The exact moment Marcus Thorne, the most violent Capo on the East Coast, chose to leave our anniversary dinner to answer his mistress's call, I didn't cry.

"Business," he rumbled, ignoring the untouched meal I had cooked.

"Don't cause a scene, Ellie," he commanded before walking out the door.

I later found out his "business" was a polo match with Izzy. She posted a photo of them laughing, her hand on his chest, wearing the shirt I bought him.

When I tried to leave, he humiliated me publicly. He kissed her on stage at a gala, just to prove he could. He told his men I was merely acting out.

"Ellie is the furniture," he laughed. "You don't throw away antique furniture just because you bought a new TV."

But the final blow came when a bomb detonated at a family gathering.

Marcus didn't look for me. He dove to cover Izzy with his body.

He actually stepped over my bleeding leg to carry her to safety, leaving me in the dust and debris.

He thought I was trapped. He thought I was dependent on his money and his name. He thought I would be waiting at home when he was done playing hero.

He was wrong.

I signed the divorce papers, destroyed my wedding ring, and boarded a one-way flight to Italy.

Three months later, when he finally tracked me down in Tuscany, he fell to his knees in the street, begging me to come back.

But I just held the hand of the man standing next to me-a man who treated me like a partner, not a prop.

"You are trespassing," I said coldly.

"Go home, Marcus."

Chapter 1

Ellie Vance POV

The exact moment Marcus Thorne, the most violent Capo on the East Coast, chose to leave our anniversary dinner to answer his mistress's call, I didn't cry.

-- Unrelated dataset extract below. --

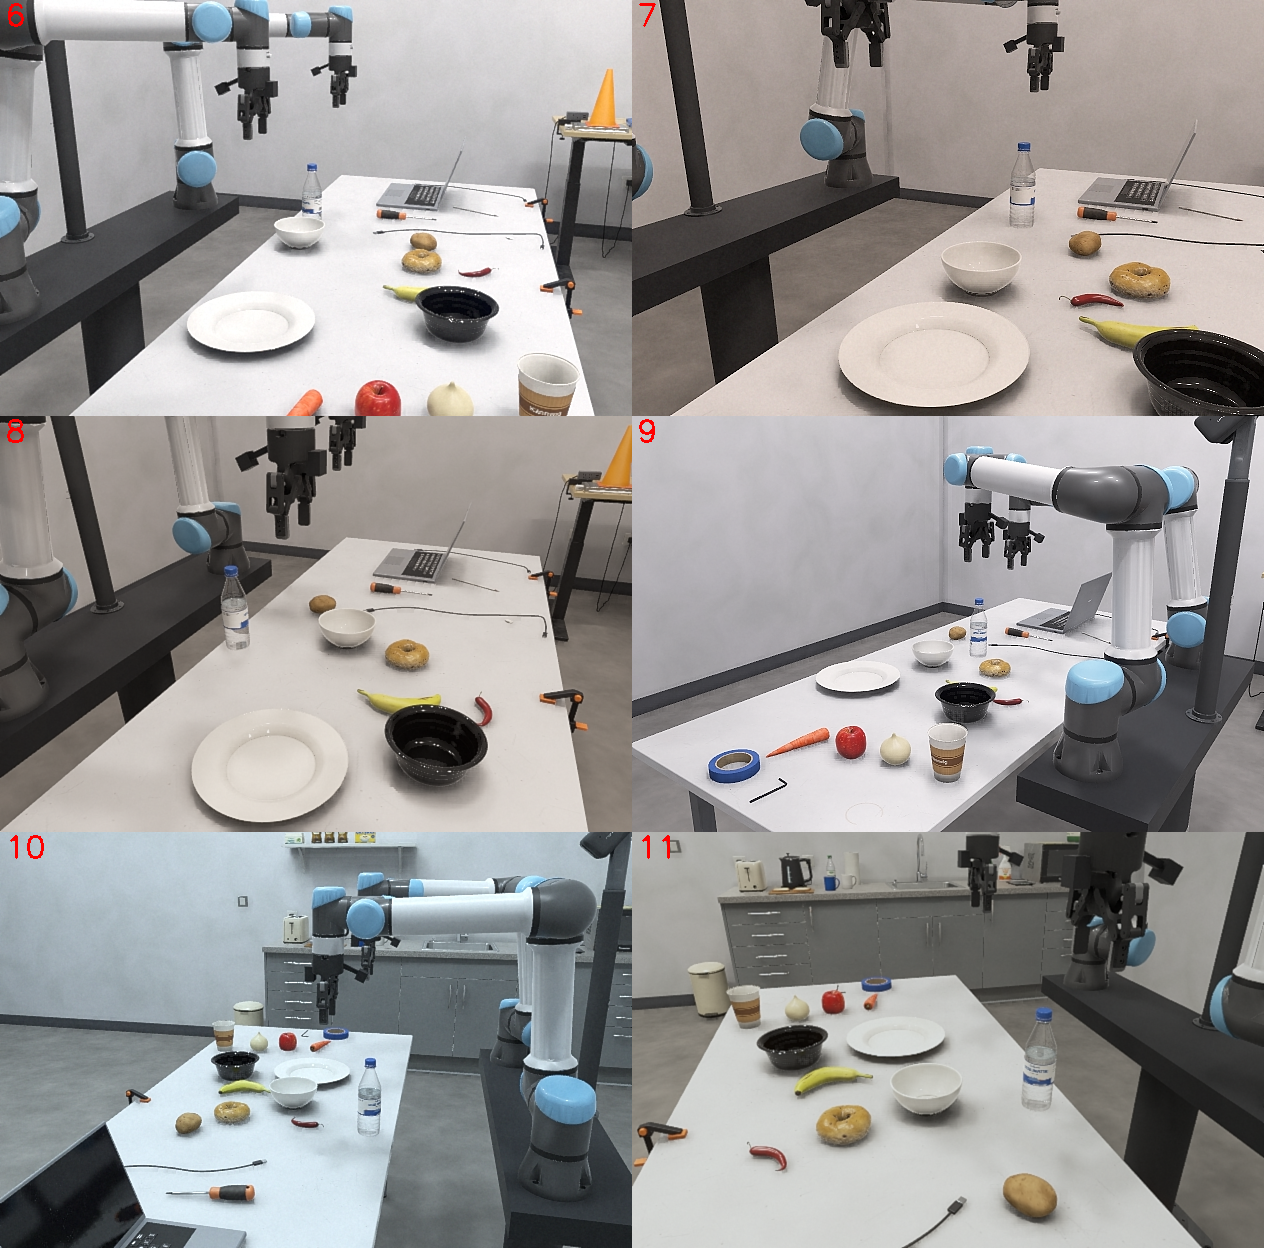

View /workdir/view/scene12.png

Instead, a cold clarity washed over me. I realized my life wasn't a fairytale; it was a hit job, and I was the target.

I sat at the head of the mahogany table, surrounded by the predators of the New York underworld. The crystal chandelier overhead likely cost more than an average annual salary, yet it failed to outshine the cold, heavy stone weighing down my left hand.

A diamond that felt less like a promise and more like a shackle.

Marcus stood up. The scrape of his chair against the floor echoed like a gunshot in the suffocating silence of the room.

"Business," he said. His voice was a low rumble, the kind that usually made my stomach flip with desire. Tonight, it just made me feel sick.

He didn't look at me. His eyes were fixed on his phone.

Three years ago, this man had looked me in the eyes in the secret garden of the Thorne estate. His hands, stained with the blood of his enemies, had cupped my face with a gentleness that terrified me.

"I will burn the world before I let anything hurt you, Ellie," he had sworn. "You are mine to protect."

I had believed him. I was the daughter of the Vance family; he was the heir to the Thorne empire. Our union was supposed to be the steel beam holding up the bridge between two criminal dynasties. I thought I was the prize. I thought I was his light.

I was a fool.

"Marcus," his father rumbled from the other end of the table. "Sit down. It's your anniversary."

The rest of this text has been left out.